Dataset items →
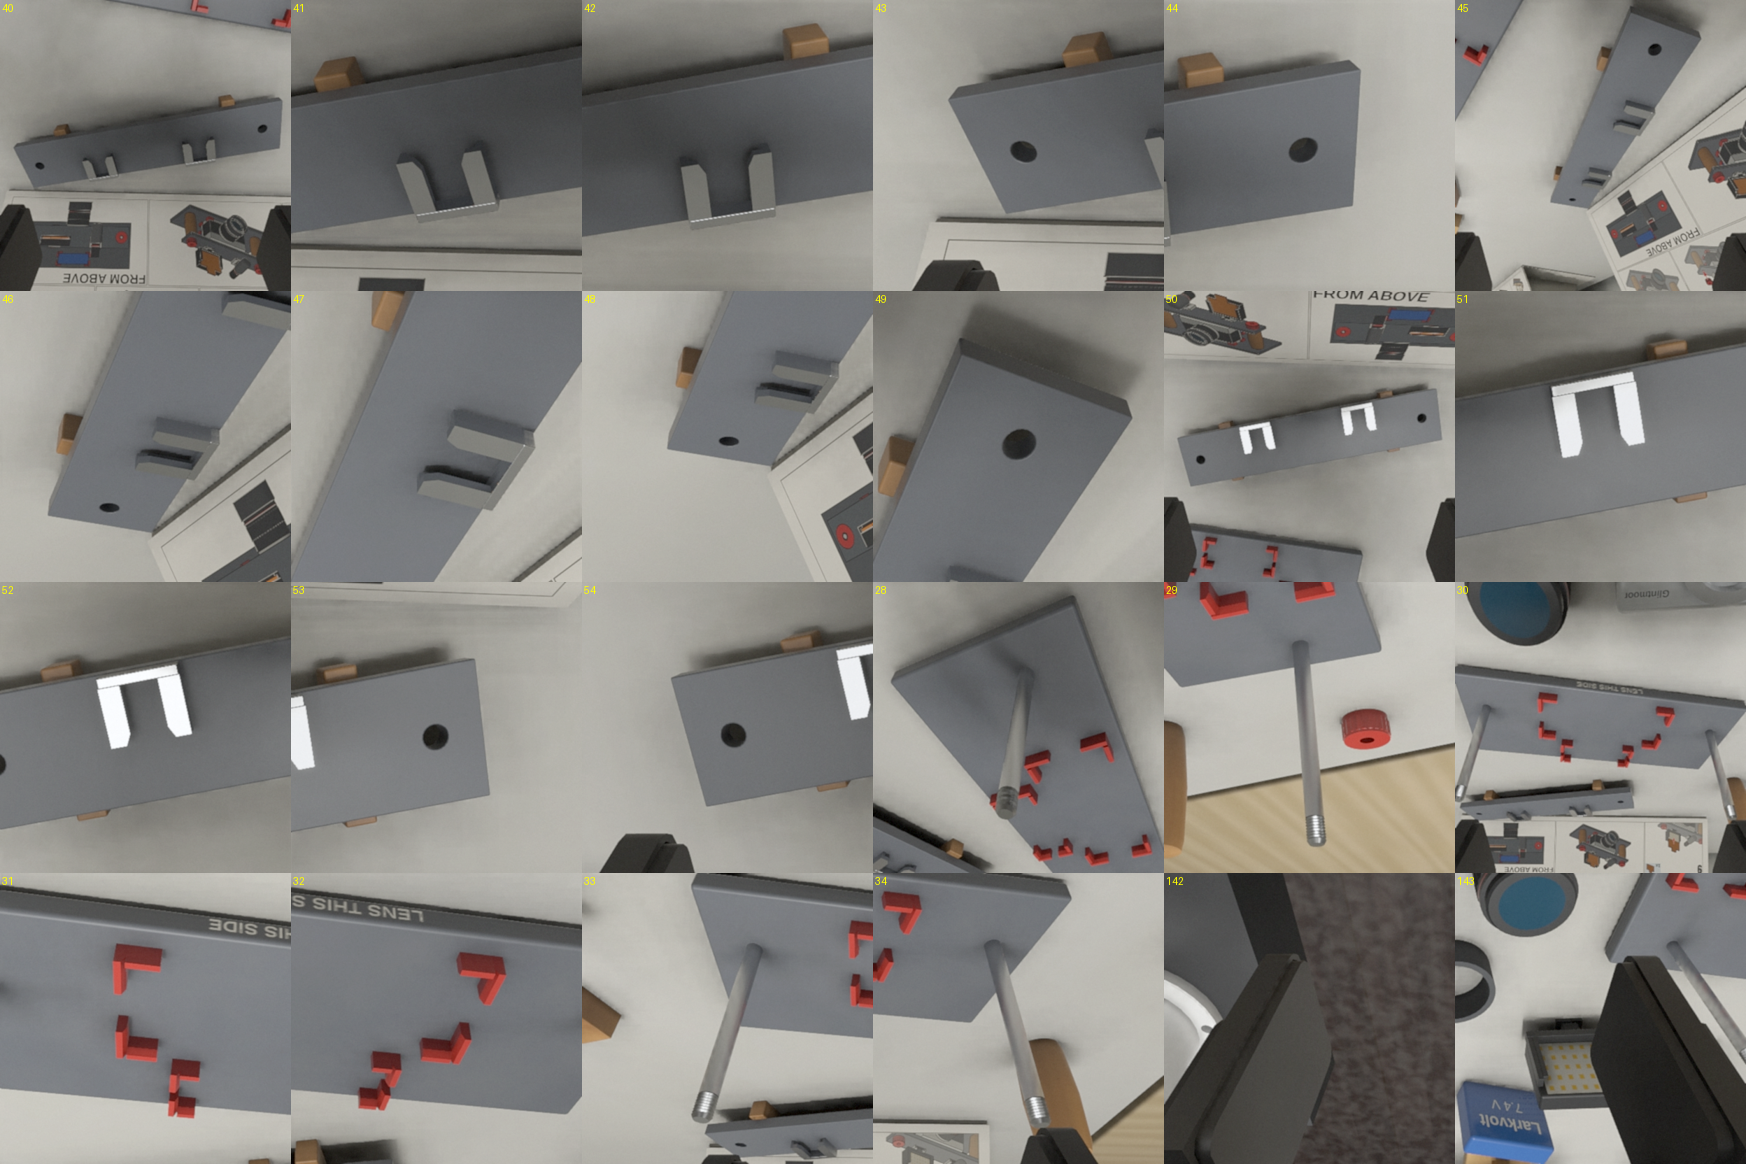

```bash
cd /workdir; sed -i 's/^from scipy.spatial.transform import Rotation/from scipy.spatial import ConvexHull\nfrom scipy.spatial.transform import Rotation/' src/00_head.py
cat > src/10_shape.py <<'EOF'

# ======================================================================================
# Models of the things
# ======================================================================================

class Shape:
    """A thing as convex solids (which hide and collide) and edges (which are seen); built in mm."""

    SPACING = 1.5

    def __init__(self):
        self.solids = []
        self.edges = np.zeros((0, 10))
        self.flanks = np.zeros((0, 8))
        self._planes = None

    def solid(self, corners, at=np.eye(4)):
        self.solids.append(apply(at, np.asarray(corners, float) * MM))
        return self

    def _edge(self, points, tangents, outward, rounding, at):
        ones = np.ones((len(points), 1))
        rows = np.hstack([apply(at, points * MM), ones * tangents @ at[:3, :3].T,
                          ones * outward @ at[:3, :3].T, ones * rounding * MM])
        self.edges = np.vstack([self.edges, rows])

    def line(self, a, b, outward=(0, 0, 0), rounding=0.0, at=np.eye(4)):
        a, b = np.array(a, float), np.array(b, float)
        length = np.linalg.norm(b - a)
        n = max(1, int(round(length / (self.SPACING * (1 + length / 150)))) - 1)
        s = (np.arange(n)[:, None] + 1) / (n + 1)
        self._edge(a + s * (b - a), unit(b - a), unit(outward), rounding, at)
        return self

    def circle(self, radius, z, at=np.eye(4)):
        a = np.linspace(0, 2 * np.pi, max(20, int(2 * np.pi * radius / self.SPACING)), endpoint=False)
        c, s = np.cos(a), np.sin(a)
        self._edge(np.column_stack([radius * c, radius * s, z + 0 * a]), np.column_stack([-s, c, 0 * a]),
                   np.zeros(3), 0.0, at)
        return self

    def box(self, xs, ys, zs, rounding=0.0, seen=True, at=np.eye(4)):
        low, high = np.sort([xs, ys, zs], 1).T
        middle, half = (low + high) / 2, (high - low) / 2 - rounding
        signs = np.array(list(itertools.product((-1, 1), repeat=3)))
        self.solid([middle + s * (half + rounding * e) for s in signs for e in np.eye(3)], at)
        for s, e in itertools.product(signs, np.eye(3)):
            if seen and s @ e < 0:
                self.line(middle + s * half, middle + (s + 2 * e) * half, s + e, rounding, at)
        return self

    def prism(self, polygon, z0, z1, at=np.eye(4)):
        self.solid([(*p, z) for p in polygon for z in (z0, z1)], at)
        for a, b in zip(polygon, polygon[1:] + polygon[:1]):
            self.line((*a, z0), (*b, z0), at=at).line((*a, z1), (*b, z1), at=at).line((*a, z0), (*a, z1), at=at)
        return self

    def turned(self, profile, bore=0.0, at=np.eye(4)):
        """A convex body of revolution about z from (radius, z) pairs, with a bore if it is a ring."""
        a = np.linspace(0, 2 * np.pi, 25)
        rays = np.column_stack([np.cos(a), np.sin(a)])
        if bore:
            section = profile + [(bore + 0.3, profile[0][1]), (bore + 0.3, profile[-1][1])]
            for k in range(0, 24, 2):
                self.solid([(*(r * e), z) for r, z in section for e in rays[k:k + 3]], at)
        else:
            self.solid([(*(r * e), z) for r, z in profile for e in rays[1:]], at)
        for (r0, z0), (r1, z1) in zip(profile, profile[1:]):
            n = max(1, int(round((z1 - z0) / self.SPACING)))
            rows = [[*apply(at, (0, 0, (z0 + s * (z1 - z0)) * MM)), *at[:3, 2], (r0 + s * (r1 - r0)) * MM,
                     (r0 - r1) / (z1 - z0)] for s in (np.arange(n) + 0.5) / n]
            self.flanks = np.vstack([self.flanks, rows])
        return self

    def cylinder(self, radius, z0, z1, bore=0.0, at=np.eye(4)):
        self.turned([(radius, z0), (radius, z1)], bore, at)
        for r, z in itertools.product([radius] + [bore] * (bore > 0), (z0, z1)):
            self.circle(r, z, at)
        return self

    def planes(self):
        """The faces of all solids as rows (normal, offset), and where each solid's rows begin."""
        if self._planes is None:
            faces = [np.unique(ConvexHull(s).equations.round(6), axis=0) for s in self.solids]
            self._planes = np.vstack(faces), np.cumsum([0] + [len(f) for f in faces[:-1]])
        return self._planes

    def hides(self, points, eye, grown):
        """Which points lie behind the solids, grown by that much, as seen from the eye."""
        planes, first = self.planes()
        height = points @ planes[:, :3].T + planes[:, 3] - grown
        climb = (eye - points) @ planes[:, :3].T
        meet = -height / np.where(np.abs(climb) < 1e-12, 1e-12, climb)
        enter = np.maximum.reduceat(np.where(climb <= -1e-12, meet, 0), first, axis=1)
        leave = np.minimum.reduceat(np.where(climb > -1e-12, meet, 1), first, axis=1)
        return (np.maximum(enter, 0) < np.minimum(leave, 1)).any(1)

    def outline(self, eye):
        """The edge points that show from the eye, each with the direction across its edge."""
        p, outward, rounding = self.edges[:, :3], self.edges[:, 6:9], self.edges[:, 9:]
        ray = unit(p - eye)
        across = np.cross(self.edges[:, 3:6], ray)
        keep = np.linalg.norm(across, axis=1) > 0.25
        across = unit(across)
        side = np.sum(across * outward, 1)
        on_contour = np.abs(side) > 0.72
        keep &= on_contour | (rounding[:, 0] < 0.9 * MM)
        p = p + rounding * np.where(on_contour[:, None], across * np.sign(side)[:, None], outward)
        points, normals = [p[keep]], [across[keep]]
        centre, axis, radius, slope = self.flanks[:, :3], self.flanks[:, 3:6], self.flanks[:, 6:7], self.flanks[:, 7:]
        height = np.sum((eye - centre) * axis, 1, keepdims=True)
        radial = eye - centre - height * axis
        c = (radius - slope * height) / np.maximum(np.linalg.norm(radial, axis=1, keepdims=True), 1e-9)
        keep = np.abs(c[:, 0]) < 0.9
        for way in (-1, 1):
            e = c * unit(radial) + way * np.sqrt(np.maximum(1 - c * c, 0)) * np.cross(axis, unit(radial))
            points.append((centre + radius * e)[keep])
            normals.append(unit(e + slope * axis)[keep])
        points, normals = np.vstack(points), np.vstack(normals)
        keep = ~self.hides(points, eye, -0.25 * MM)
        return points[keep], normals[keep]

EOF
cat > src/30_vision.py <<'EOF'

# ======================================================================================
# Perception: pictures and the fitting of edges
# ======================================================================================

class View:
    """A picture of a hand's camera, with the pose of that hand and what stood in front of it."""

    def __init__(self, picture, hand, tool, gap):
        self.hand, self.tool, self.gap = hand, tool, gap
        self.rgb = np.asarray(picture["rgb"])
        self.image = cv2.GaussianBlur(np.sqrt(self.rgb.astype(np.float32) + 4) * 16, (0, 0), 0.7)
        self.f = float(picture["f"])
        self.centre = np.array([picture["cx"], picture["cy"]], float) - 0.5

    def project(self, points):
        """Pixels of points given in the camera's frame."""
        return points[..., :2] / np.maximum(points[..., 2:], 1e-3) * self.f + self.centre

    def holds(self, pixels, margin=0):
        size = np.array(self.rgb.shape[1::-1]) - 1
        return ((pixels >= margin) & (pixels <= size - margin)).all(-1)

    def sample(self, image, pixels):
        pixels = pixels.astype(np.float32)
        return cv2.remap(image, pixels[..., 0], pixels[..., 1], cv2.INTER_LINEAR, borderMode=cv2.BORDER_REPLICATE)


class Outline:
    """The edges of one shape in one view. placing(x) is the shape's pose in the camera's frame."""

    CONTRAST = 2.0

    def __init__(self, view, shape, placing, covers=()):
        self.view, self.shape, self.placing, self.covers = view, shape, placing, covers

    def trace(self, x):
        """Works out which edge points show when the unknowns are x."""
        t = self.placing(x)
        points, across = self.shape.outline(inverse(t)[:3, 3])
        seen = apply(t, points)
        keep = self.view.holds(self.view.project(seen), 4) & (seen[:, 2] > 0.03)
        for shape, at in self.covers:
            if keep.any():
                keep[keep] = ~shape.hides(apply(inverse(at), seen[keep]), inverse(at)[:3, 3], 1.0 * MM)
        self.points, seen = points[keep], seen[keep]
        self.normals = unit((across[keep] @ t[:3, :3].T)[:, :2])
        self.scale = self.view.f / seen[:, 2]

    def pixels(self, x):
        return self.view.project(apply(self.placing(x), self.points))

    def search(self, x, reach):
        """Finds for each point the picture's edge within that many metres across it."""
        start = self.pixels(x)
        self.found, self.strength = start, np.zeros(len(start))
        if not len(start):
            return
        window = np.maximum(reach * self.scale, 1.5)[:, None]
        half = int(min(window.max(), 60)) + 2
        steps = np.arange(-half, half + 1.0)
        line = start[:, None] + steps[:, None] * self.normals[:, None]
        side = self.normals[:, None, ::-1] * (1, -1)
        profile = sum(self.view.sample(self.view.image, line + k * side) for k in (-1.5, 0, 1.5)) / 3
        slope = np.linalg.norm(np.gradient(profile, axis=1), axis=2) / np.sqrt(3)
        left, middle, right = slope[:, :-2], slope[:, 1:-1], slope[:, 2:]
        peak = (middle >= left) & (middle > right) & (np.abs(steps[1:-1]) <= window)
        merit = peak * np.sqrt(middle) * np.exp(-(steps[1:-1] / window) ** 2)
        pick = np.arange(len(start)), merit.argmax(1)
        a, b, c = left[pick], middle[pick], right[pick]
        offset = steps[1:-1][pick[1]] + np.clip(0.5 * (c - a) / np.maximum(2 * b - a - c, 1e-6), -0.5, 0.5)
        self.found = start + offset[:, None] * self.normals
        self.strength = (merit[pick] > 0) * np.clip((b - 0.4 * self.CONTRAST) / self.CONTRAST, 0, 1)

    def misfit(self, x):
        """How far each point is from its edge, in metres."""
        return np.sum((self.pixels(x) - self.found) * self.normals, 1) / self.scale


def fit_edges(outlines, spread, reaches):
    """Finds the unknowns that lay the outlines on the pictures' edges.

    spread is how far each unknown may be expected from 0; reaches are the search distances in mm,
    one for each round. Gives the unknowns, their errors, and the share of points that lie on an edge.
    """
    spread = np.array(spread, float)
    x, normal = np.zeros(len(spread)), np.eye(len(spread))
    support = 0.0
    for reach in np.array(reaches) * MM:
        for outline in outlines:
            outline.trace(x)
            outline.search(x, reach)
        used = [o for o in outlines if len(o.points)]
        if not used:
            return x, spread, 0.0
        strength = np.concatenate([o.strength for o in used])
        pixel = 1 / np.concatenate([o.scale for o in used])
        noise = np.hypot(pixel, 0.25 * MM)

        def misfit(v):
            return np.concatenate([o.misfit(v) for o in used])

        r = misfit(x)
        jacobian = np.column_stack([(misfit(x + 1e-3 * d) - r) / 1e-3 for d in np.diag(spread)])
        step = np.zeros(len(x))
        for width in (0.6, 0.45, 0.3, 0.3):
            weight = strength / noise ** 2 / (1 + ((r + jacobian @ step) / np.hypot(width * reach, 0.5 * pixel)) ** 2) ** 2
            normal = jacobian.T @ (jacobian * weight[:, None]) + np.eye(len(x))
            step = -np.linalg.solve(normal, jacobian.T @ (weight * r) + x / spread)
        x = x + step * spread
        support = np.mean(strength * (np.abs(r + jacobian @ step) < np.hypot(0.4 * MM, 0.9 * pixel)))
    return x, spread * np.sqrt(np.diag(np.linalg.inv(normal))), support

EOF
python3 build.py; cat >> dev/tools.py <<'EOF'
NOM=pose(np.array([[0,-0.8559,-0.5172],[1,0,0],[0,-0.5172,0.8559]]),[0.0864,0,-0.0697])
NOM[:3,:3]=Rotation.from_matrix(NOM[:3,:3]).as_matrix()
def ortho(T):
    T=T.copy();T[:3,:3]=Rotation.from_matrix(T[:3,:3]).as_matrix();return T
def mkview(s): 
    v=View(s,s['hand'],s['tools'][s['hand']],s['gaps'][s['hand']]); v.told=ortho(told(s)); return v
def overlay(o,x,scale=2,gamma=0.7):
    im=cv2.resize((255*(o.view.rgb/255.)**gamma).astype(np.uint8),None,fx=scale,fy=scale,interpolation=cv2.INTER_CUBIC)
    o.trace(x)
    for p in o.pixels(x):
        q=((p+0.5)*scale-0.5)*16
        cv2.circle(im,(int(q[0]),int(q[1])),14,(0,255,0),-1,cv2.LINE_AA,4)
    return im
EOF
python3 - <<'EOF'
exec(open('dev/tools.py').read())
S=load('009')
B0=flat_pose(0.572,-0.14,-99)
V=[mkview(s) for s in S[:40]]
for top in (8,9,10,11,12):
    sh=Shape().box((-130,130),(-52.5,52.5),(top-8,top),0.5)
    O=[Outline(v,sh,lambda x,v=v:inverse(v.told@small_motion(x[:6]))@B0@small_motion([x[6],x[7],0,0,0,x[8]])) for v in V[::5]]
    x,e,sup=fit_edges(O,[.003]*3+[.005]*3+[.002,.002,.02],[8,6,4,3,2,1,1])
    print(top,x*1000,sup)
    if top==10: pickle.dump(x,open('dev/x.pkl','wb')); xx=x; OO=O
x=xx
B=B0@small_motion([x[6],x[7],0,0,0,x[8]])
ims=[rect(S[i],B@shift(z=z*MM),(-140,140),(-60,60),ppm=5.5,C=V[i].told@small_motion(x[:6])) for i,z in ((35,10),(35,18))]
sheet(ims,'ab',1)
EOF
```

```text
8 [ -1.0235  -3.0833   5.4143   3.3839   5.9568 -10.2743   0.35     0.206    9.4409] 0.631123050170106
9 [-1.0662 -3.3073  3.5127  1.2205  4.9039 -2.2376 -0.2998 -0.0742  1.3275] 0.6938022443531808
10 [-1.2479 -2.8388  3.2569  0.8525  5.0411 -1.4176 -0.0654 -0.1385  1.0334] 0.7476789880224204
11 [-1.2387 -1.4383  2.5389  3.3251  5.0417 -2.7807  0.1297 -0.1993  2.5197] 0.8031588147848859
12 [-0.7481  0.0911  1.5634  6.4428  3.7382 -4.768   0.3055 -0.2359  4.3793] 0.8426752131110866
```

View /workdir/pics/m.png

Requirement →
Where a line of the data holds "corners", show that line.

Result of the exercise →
    def solid(self, corners, at=np.eye(4)):
        self.solids.append(apply(at, np.asarray(corners, float) * MM))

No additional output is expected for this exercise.